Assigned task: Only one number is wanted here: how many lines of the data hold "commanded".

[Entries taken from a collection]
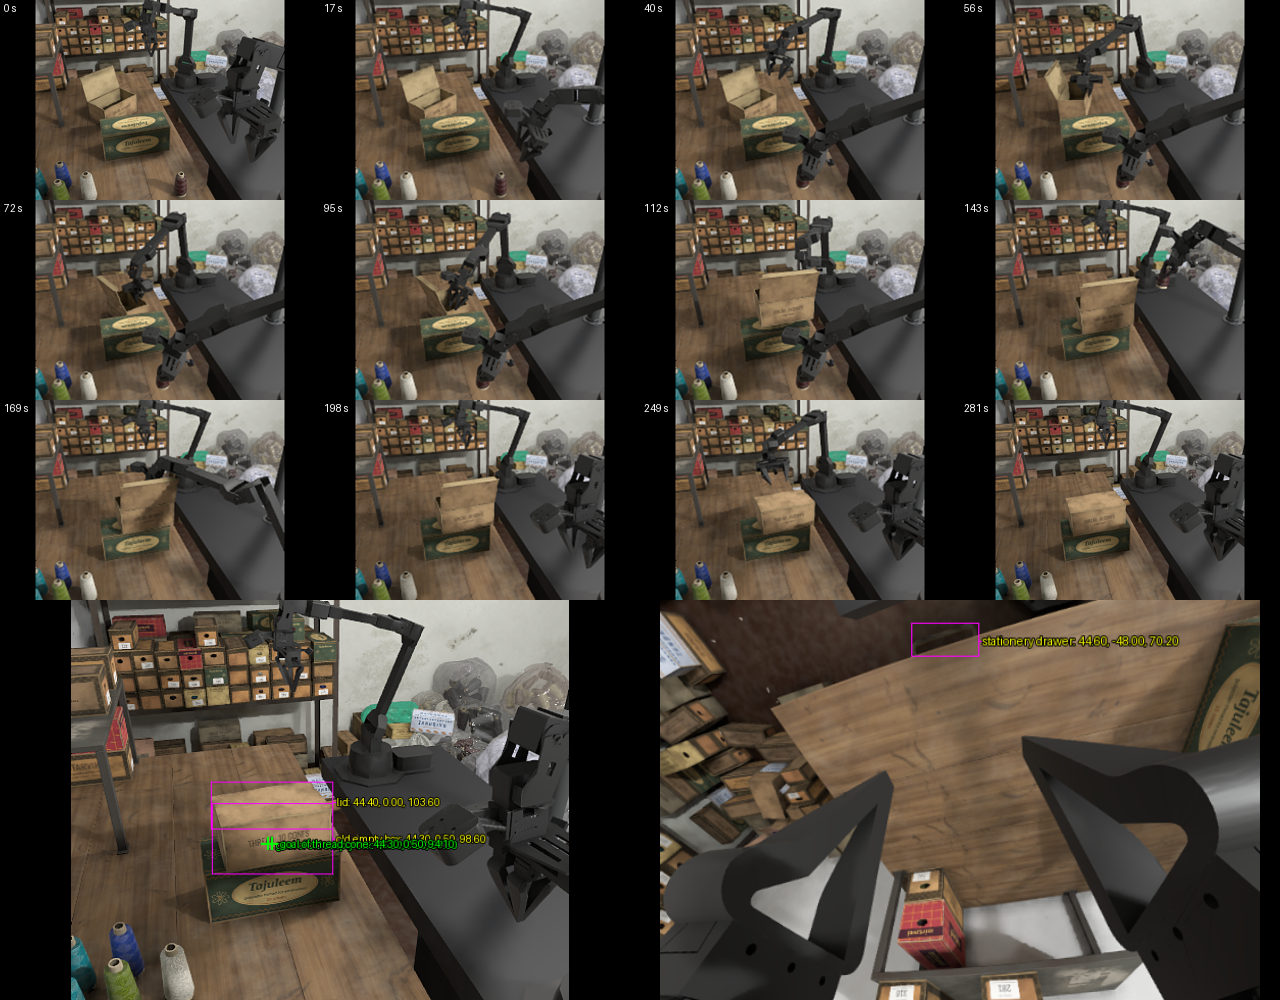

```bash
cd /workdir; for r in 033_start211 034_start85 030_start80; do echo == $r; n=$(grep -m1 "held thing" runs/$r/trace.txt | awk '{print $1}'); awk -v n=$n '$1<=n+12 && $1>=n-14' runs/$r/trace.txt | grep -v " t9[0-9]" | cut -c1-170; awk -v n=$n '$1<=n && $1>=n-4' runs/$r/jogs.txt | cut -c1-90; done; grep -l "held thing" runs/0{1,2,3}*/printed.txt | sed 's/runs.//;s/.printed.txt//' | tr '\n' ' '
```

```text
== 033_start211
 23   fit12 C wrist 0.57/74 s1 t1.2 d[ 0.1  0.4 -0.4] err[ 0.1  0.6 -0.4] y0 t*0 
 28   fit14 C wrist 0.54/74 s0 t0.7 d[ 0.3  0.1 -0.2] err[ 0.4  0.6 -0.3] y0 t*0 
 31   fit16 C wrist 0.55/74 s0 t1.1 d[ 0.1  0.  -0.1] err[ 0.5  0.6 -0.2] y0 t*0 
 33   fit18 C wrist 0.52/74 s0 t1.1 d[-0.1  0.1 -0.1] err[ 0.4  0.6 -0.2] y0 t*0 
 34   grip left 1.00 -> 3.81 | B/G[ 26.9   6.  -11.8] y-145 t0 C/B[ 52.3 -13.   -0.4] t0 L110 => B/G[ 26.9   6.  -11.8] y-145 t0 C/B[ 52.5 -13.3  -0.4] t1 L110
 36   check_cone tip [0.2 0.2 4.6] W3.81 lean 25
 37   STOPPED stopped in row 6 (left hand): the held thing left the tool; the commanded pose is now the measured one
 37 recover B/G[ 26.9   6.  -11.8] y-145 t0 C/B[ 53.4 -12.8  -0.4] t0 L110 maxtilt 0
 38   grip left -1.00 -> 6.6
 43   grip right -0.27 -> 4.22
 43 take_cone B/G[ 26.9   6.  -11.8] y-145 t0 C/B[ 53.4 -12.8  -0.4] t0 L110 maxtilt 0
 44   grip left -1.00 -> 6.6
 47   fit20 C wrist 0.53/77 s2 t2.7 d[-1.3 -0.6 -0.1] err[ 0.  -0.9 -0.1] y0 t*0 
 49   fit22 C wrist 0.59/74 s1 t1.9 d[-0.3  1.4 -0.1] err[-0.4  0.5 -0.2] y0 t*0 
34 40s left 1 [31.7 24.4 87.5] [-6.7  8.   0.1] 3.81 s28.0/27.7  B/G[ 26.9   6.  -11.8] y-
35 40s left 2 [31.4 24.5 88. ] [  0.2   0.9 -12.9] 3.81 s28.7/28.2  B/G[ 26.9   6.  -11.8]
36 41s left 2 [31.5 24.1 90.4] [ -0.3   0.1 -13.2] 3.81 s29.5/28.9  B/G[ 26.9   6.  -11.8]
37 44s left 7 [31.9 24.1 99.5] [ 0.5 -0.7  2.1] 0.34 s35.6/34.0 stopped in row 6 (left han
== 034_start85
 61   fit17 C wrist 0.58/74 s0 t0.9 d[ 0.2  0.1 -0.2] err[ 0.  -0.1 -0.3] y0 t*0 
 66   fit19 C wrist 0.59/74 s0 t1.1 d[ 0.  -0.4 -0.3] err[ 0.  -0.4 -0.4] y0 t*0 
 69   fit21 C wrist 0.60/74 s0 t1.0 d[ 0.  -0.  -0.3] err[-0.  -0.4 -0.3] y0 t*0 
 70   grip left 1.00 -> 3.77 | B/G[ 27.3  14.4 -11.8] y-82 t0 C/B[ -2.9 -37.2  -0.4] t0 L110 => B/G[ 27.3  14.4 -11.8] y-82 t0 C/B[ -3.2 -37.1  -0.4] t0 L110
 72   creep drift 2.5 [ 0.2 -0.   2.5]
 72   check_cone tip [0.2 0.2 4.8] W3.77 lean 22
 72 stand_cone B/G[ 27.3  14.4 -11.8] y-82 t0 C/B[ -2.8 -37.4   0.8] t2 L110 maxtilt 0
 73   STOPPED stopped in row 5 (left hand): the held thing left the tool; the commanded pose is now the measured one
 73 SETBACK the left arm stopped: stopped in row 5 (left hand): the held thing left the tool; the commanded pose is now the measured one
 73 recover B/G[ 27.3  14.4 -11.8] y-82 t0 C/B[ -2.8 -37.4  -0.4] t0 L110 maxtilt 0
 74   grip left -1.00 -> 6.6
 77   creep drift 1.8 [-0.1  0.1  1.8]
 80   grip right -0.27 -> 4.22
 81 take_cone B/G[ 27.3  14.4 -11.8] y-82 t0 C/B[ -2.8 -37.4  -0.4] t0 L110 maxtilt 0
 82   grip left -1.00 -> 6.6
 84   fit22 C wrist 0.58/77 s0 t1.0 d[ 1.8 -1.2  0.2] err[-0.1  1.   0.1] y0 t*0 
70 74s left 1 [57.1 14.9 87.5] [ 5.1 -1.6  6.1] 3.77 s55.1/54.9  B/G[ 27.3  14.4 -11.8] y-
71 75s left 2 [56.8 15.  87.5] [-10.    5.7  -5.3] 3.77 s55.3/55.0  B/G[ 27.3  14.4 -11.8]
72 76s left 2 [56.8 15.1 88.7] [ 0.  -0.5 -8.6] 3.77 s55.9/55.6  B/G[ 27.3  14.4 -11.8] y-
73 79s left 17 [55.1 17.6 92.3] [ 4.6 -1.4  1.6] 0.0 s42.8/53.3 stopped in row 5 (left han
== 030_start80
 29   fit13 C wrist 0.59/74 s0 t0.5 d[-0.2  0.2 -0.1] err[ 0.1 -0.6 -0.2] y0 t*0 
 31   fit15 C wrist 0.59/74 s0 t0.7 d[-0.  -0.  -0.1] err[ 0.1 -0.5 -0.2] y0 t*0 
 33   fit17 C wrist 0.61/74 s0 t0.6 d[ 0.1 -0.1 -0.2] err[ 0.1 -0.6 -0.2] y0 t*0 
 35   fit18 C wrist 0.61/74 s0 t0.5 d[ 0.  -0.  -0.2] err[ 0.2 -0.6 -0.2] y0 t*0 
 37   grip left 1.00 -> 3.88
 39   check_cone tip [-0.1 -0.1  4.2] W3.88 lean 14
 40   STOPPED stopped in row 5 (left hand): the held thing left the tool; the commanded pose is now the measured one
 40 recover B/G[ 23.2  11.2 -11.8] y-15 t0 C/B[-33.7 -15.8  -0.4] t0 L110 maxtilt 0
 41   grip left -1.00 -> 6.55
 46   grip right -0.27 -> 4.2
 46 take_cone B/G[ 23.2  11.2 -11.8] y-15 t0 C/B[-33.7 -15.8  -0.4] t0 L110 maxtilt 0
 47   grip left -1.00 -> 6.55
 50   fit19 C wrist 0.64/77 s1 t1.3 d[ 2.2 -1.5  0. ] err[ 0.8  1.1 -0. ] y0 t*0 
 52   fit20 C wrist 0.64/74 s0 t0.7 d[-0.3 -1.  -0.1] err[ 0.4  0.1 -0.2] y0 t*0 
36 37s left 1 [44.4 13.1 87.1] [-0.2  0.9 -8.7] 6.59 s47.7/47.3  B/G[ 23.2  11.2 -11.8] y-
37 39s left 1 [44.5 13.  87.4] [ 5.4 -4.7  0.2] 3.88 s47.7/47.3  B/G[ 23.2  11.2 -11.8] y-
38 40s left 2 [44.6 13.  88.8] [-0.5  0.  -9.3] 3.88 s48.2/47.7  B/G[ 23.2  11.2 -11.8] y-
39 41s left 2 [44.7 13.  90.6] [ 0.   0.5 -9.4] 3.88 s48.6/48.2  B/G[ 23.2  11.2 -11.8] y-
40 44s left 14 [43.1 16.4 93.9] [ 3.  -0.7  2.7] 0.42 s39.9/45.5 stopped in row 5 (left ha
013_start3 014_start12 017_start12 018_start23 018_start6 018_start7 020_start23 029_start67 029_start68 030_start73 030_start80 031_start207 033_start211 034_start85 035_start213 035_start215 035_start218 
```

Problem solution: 4